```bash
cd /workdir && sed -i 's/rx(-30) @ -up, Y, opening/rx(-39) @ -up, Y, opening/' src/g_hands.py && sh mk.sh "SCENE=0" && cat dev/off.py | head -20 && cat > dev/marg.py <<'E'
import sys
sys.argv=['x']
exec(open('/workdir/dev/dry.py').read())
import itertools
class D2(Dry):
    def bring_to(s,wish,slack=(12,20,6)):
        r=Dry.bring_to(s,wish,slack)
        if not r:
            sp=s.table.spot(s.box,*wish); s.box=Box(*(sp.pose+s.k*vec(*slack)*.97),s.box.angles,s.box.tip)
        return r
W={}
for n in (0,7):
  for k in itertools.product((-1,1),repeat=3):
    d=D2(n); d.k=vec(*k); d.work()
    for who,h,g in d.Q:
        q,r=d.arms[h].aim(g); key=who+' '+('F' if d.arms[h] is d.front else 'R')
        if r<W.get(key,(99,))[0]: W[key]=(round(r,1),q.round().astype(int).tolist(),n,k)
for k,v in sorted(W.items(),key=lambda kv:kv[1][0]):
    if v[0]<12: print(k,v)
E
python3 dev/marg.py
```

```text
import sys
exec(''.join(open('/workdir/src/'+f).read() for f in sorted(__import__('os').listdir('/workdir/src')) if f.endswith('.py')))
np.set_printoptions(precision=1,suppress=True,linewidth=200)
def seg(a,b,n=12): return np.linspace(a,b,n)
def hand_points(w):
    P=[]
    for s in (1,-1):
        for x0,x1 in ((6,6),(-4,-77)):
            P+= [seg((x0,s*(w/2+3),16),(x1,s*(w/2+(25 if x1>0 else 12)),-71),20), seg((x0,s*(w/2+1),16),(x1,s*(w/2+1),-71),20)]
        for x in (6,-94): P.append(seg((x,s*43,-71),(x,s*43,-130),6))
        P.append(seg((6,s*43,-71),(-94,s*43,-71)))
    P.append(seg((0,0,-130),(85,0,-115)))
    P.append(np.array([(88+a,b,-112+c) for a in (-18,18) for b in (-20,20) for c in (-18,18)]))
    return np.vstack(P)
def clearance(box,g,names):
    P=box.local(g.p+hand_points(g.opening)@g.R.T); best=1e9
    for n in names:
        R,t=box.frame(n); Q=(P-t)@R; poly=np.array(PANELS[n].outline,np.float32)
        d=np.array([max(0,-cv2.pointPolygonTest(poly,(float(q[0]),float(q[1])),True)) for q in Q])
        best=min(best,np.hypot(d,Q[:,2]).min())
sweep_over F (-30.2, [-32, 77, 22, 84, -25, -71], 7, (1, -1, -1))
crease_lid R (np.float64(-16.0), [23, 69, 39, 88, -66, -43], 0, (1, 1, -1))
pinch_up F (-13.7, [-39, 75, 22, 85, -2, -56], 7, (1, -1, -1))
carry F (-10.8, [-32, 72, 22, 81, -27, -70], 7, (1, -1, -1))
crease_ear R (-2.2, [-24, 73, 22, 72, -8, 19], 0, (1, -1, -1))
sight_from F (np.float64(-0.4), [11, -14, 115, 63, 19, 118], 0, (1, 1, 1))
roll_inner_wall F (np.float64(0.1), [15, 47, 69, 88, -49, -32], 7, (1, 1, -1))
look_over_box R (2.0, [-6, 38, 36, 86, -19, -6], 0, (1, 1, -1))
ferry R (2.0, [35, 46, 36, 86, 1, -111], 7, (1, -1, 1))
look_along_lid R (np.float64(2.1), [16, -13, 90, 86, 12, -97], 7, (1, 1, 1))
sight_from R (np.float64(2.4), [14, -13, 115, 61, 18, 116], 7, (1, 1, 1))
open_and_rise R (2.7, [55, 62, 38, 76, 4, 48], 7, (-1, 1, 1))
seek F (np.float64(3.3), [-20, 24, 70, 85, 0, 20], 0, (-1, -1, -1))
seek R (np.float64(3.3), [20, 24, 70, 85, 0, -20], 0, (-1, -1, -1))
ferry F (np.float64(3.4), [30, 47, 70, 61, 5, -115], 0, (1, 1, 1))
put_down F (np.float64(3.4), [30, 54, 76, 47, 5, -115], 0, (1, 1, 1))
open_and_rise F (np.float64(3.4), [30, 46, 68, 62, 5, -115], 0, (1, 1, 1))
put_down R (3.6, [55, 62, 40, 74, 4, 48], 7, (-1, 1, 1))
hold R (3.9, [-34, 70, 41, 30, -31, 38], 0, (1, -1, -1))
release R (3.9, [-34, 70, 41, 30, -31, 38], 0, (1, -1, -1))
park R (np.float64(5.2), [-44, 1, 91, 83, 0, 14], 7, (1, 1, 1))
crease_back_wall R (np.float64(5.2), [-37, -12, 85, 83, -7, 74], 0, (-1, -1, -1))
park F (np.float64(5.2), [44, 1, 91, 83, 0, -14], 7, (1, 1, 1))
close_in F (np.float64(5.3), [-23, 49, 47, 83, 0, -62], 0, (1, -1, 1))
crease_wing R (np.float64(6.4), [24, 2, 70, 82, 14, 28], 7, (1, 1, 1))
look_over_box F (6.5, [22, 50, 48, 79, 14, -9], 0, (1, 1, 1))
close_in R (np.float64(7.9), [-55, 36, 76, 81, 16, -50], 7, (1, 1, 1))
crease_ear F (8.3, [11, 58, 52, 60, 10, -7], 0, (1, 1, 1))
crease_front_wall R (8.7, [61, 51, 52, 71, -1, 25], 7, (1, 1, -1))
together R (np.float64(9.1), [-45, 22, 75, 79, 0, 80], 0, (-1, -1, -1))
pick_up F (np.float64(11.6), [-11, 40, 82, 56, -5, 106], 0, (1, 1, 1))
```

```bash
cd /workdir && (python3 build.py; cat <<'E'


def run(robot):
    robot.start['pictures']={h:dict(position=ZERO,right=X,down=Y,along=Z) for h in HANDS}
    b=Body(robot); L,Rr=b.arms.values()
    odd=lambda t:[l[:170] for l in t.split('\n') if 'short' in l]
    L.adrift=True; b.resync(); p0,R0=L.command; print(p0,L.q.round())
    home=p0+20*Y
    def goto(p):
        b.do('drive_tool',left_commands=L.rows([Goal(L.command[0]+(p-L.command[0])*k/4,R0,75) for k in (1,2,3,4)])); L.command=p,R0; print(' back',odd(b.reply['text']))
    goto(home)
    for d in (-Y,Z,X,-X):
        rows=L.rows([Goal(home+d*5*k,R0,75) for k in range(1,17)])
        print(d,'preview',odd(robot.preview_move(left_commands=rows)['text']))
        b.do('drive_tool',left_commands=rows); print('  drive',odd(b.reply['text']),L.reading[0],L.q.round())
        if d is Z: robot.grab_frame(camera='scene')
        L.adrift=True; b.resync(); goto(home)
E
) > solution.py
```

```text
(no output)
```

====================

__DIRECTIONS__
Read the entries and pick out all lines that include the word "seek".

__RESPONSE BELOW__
seek F (np.float64(3.3), [-20, 24, 70, 85, 0, 20], 0, (-1, -1, -1))
seek R (np.float64(3.3), [20, 24, 70, 85, 0, -20], 0, (-1, -1, -1))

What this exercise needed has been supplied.